#photofictions #05 | Suivre le départ qu’elle aurait pu prendre

Elle ne peut pas être certaine, mais il faut faire comme si. Jusqu’au bout. Il y a ce certificat d’hébergement qui est arrivé et l’espoir du visa à donner par l’ambassade. Alors, y croire jusqu’au bout. Sans négliger les tâches quotidiennes. Elle sort pour aller acheter le poisson au marché. Elle marche toujours la tête haute mais elle s’entraîne à regarder à droite et à gauche, elle se prépare à découvrir tout ce qu’elle aura à découvrir bientôt. Elle rit toujours avec la vendeuse de yet mais elle ne marchande plus que mollement. Il paraît que cela ne se fait pas là-bas et puis, l’argent sera sans doute plus facile à avoir. Elle est toujours aussi attentive aux lessives mais se dit que ce sera bien, un endroit du monde où l’on transpire moins. Elle s’arrête parfois, au milieu d’un frottement de linge ou d’un pilage de mil et son regard cherche en haut le genre de vêtements qu’elle portera bientôt. Elle a vu le style à la télévision, chez l’oncle. Tout ne lui plaît pas. Mais dans le ciel, il n’y a, à cette saison, aucun nuage pour montrer. Elle veut être irréprochable sur la cuisine, quand c’est son tour. Elle ne sait toujours pas comment elle va l’annoncer à sa mère et à sa grand-mère mais elle veut que ces derniers repas soient inoubliables.

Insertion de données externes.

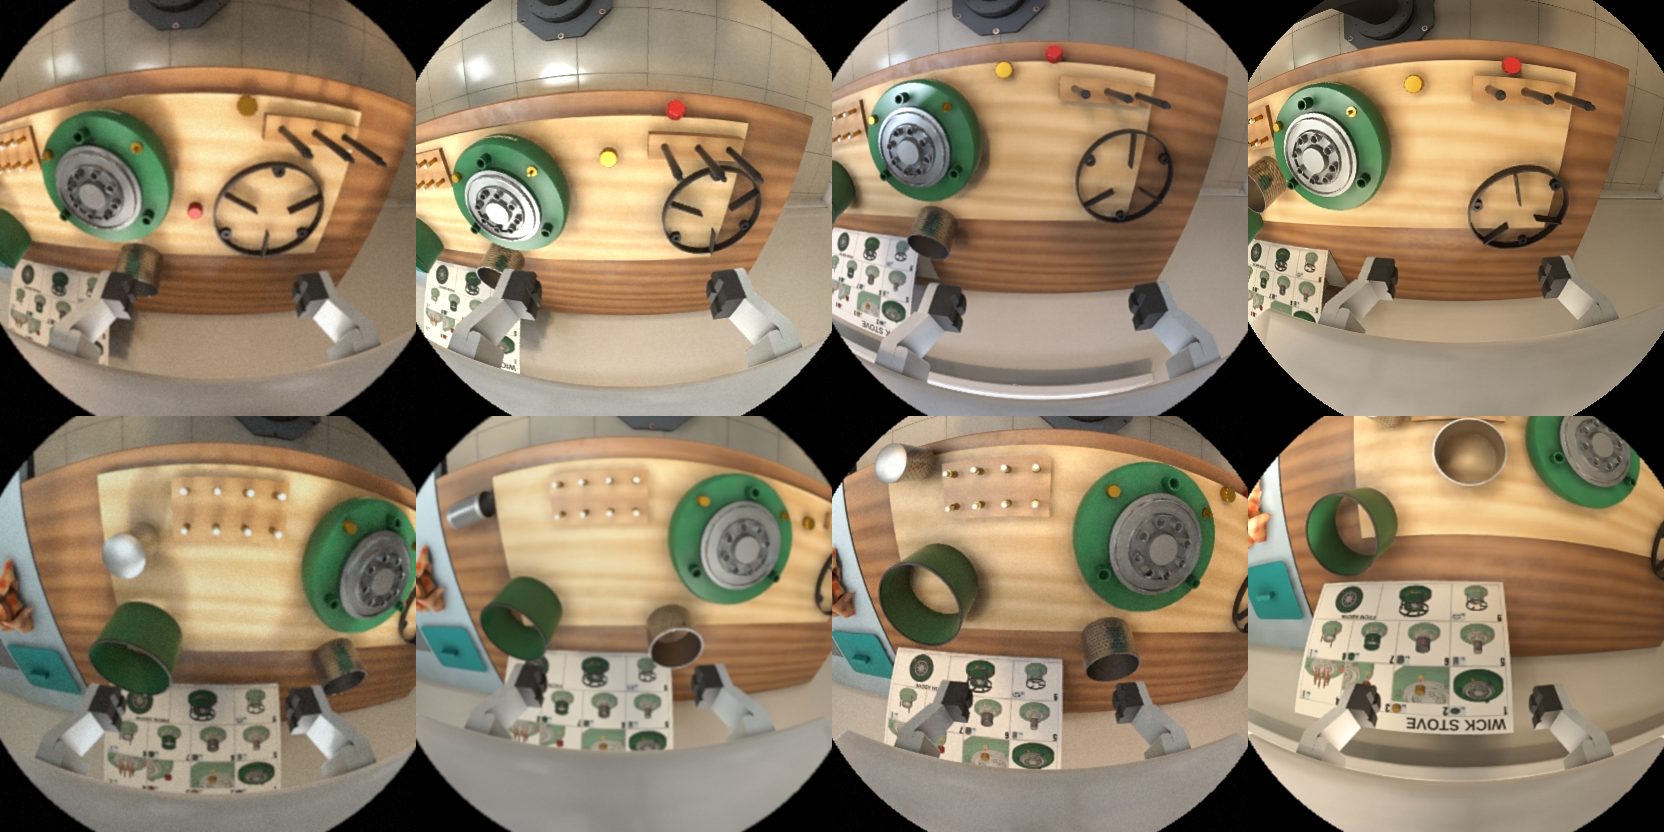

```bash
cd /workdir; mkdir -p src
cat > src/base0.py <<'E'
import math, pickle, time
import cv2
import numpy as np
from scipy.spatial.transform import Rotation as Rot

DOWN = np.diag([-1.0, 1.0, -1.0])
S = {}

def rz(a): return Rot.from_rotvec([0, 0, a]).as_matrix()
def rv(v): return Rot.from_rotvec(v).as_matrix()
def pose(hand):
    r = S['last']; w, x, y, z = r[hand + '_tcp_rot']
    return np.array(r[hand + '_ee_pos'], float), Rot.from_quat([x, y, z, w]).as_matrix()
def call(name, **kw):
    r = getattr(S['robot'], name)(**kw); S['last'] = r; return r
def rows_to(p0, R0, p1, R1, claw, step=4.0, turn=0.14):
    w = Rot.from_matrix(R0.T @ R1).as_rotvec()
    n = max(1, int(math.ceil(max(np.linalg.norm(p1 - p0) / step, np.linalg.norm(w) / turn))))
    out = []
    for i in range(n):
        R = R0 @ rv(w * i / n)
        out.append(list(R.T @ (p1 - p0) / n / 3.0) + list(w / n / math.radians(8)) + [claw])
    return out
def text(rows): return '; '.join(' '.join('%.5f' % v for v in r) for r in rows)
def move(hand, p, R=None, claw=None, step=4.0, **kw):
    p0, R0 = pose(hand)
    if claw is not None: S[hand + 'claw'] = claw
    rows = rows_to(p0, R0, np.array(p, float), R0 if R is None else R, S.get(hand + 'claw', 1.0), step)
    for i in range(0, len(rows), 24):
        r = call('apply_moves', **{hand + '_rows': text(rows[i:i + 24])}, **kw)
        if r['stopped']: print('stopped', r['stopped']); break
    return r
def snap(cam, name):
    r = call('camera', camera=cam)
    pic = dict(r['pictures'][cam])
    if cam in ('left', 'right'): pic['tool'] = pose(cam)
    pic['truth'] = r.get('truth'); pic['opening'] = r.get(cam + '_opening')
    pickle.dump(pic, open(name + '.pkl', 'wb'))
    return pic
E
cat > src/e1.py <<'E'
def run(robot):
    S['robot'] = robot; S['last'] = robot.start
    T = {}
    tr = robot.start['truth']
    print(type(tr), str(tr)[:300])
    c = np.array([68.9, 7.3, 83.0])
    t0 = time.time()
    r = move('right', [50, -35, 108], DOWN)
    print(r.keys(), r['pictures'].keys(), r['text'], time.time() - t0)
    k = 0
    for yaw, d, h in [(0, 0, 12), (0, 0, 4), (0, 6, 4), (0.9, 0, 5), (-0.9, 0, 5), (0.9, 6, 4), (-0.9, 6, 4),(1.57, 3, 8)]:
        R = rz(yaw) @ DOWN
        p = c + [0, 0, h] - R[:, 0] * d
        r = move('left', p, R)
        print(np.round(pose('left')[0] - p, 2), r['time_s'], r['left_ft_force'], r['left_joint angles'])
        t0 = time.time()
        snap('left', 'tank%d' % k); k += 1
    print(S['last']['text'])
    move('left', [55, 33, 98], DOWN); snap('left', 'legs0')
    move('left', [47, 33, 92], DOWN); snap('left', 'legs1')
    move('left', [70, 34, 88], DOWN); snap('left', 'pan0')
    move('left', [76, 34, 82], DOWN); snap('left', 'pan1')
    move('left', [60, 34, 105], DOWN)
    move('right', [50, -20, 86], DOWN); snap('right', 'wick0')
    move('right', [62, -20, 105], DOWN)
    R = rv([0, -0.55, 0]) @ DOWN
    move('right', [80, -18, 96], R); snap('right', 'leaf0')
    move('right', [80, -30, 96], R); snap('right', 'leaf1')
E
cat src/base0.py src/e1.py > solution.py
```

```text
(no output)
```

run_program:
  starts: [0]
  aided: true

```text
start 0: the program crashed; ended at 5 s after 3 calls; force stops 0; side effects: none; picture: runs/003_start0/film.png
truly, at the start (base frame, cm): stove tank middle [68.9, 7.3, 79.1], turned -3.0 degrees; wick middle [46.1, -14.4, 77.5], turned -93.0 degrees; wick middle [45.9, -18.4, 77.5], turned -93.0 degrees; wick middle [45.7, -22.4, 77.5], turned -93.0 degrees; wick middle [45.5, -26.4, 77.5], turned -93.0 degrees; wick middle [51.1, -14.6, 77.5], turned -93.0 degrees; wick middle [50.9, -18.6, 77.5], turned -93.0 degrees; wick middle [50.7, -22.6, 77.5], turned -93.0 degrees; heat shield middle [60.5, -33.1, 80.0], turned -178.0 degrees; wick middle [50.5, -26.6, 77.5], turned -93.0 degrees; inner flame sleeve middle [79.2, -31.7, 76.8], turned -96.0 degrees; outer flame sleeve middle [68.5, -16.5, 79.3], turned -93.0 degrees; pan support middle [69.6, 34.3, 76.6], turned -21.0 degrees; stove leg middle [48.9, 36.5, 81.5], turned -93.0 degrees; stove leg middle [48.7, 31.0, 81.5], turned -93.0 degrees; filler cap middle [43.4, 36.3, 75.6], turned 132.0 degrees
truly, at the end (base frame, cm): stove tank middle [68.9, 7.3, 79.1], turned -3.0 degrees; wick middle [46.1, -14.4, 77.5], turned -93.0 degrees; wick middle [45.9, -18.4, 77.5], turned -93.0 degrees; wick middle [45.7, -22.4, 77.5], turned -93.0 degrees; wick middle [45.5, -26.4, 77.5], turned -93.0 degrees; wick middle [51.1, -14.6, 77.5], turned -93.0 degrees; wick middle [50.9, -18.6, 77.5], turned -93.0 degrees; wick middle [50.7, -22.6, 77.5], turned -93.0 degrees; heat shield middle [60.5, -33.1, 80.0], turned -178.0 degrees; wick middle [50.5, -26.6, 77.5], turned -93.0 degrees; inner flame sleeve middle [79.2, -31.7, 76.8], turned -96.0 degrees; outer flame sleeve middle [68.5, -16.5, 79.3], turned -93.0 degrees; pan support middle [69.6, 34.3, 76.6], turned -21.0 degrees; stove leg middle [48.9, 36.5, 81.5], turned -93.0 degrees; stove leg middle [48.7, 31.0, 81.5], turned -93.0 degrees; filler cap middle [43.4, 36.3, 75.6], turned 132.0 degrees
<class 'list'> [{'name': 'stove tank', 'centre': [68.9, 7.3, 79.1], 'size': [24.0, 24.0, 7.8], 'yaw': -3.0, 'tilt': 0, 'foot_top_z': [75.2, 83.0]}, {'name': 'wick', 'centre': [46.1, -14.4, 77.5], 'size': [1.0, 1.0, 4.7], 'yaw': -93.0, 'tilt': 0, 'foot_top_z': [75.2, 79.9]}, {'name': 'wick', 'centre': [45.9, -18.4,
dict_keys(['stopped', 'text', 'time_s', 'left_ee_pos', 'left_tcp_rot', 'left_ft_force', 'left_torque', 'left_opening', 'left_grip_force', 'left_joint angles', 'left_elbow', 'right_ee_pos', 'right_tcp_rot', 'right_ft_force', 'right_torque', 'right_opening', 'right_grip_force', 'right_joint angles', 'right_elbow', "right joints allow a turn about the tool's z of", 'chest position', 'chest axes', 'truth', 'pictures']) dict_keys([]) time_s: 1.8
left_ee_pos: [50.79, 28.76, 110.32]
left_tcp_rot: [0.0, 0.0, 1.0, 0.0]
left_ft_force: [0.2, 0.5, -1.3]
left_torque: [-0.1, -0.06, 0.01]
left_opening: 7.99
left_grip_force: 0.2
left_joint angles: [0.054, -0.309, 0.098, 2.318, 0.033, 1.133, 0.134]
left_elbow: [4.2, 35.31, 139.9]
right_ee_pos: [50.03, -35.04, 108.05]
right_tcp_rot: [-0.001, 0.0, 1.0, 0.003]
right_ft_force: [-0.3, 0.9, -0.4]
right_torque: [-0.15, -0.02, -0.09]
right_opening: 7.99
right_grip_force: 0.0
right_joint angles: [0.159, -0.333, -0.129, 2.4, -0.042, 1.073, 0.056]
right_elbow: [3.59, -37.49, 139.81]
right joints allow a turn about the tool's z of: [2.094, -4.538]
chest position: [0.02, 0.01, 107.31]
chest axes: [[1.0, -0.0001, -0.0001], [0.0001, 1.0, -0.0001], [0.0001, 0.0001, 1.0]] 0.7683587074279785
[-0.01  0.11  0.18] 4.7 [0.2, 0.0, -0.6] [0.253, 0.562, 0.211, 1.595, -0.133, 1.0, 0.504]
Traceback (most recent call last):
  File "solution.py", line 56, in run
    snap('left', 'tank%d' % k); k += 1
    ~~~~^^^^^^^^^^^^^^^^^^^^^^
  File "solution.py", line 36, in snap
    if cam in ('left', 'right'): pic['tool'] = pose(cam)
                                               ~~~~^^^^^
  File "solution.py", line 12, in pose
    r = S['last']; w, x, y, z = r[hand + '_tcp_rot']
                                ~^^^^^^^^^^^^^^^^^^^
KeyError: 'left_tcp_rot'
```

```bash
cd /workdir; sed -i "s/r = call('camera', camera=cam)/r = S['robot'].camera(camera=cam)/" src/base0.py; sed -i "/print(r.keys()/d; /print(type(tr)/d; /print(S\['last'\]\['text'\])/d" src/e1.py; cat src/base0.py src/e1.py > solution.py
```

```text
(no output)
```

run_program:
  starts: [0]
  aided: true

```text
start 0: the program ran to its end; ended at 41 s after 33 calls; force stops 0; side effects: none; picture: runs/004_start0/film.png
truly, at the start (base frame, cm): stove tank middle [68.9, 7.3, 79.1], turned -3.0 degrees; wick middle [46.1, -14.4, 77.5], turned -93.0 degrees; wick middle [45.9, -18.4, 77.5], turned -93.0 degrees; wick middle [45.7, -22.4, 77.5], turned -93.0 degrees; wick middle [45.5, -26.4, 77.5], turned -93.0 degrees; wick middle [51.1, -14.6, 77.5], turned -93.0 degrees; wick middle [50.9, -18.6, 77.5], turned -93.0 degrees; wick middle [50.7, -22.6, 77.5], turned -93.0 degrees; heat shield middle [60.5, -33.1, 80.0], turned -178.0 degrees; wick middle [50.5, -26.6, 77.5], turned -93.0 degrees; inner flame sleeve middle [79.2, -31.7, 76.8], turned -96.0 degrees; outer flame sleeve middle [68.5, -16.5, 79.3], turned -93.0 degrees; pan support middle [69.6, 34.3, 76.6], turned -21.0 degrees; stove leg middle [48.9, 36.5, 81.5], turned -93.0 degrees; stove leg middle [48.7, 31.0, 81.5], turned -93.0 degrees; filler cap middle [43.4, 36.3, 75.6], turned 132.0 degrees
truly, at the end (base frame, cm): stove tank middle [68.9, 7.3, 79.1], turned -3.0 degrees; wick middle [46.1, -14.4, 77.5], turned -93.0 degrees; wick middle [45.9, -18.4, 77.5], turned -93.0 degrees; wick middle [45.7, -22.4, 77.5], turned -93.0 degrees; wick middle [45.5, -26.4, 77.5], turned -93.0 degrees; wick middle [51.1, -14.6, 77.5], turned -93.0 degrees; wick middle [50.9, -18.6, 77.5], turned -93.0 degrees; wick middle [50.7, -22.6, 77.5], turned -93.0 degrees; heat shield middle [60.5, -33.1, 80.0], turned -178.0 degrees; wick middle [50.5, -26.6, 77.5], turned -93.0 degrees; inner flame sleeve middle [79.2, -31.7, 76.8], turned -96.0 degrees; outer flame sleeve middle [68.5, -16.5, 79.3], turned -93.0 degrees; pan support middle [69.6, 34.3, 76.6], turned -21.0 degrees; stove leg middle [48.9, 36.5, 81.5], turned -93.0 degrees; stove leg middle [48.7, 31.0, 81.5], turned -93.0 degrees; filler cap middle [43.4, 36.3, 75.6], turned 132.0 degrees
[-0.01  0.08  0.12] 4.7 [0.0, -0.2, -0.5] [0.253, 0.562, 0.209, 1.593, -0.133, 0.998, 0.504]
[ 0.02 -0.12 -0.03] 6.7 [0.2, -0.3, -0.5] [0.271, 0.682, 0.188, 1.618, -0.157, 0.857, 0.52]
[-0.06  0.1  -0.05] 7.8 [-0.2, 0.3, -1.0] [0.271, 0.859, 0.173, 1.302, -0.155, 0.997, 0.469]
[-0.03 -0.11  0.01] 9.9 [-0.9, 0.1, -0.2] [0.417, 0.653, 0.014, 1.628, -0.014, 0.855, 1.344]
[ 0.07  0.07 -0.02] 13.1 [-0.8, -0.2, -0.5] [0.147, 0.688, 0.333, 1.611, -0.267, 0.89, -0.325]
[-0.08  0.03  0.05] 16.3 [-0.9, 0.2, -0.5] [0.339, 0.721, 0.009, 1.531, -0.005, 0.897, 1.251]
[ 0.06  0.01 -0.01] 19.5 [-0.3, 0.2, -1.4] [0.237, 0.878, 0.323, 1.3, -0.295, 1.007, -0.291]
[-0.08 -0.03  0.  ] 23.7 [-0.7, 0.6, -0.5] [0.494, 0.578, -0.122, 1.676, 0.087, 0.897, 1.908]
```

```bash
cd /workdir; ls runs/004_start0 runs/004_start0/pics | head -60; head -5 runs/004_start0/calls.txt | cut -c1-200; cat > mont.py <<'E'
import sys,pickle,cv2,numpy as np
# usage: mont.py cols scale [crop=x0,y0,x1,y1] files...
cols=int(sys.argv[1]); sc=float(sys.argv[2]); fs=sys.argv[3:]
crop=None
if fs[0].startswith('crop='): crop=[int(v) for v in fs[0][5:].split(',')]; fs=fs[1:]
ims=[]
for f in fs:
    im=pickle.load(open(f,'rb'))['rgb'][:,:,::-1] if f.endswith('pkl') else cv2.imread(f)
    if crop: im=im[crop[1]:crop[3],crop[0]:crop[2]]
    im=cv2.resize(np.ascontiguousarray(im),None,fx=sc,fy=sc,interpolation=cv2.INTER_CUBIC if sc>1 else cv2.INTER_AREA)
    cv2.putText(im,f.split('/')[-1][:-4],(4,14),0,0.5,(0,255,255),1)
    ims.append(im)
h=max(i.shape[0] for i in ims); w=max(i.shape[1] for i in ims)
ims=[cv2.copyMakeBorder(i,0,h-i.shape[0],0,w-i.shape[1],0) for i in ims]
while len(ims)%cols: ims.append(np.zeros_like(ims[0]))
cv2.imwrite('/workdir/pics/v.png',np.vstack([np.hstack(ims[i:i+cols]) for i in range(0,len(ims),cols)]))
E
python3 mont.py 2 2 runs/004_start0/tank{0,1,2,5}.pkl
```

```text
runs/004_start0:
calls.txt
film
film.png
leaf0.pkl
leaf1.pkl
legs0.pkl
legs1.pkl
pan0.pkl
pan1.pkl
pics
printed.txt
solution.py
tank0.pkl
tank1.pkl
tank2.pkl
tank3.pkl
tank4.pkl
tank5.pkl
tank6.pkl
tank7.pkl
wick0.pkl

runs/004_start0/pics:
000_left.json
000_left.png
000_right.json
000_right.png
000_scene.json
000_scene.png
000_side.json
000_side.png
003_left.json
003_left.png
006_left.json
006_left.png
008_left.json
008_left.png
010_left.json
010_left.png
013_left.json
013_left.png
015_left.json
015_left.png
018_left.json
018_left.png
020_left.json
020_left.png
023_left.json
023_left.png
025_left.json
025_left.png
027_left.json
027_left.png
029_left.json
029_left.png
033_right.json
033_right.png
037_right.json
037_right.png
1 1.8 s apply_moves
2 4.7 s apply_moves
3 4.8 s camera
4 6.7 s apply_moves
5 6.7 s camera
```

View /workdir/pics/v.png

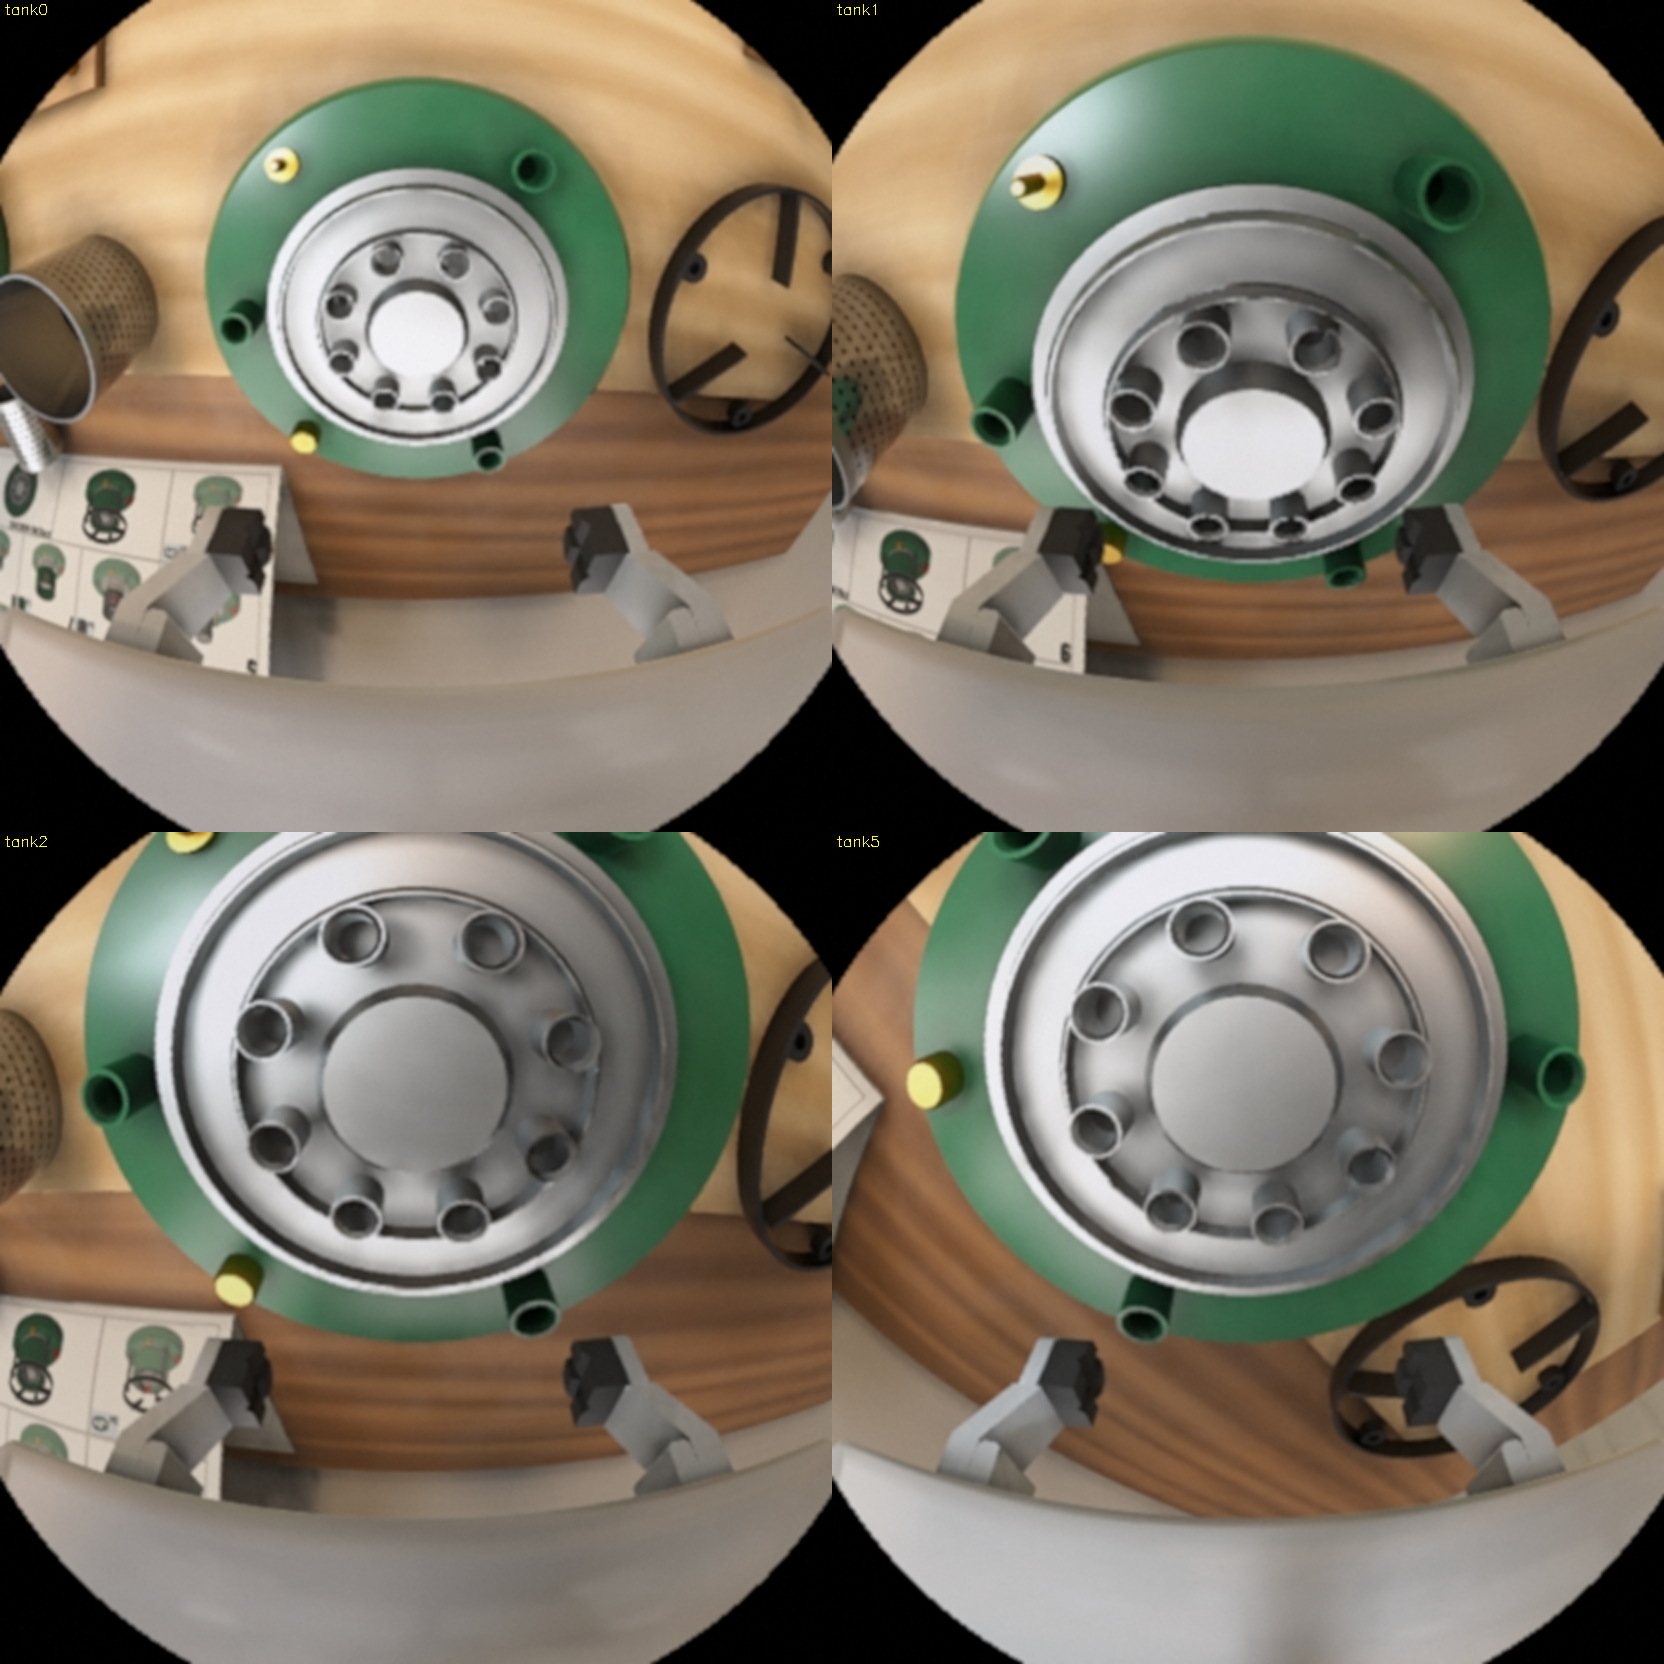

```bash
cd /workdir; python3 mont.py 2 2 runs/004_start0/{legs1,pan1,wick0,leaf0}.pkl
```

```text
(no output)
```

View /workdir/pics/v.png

L’annoncer en même temps qu’elle donnera la photo peut-être car ça, elle a négocié dur avec moi. Elle en veut trois, elle a dit qu’il lui en fallait une pour sa mère, une pour sa grand-mère et une à envoyer à l’homme là-bas, pour qu’il soit patient à l’attendre. Sa voix sonne un peu fêlée au moment où elle entre dans mon cube-studio. Des salutations normales mais à voix un peu fêlée. Comme quand on a le trac. Allez, voici les dernières photos faites de jeunes femmes, elles sont belles, non ? Il ne faut pas s’inquiéter, ça ne rate jamais… Surtout qu’elle a bien su s’habiller, félicitations pour le boubou-marinière aux couleurs de rouge et de brun. De ce côté du cube, le fond est idéal. Ah, il lui faut le temps de comprendre que je veux ce fond en arrière-plan, et donc où elle doit se mettre et moi aussi, elle est un peu perdue pardi… Il va falloir prendre le temps que l’expression disparaisse un peu de son visage. Parler de la plante, c’est une bonne idée. Elle a envie qu’elle soit sur la photo, la plante. Ça fait goût de là-bas, elle n’a pas tort mais il ne faudrait pas que les feuilles la mangent. Il faudrait qu’elle se tourne un peu, la lumière viendrait mieux à son front, mais pas trop quand même. C’est maintenant le moment crucial, lui faire trouver l’adresse. Ce n’est plus moi qu’elle doit regarder mais la personne à qui elle veut donner son portrait. Elle mentionne d’abord sa mère et ses yeux se baissent. Dommage ! Je l’alerte. Elle parle de sa grand-mère et je la sens prête à rire… pas tant ! J’ai mal au dos, il faut que je me redresse. Pourtant, c’est le bon angle, je n’ai pas de doute. Quelques secondes de pause et on reprend. Alors, il n’y a pas un troisième tirage de prévu ? J’entends pour la première fois le nom de l’homme qu’elle espère rejoindre là-bas. Et je dois m’incliner : cela se marque juste à la brillance du coin de l’œil mais c’est beau, ce mélange de crainte et de détermination.

2 commentaires à propos de “#photofictions #05 | Suivre le départ qu’elle aurait pu prendre”

  1. C’est un joli portrait, pudique de part et d’autre, avec des non-dit dans lesquels j’ai pu glisser des mots, des regards. Merci Philippe.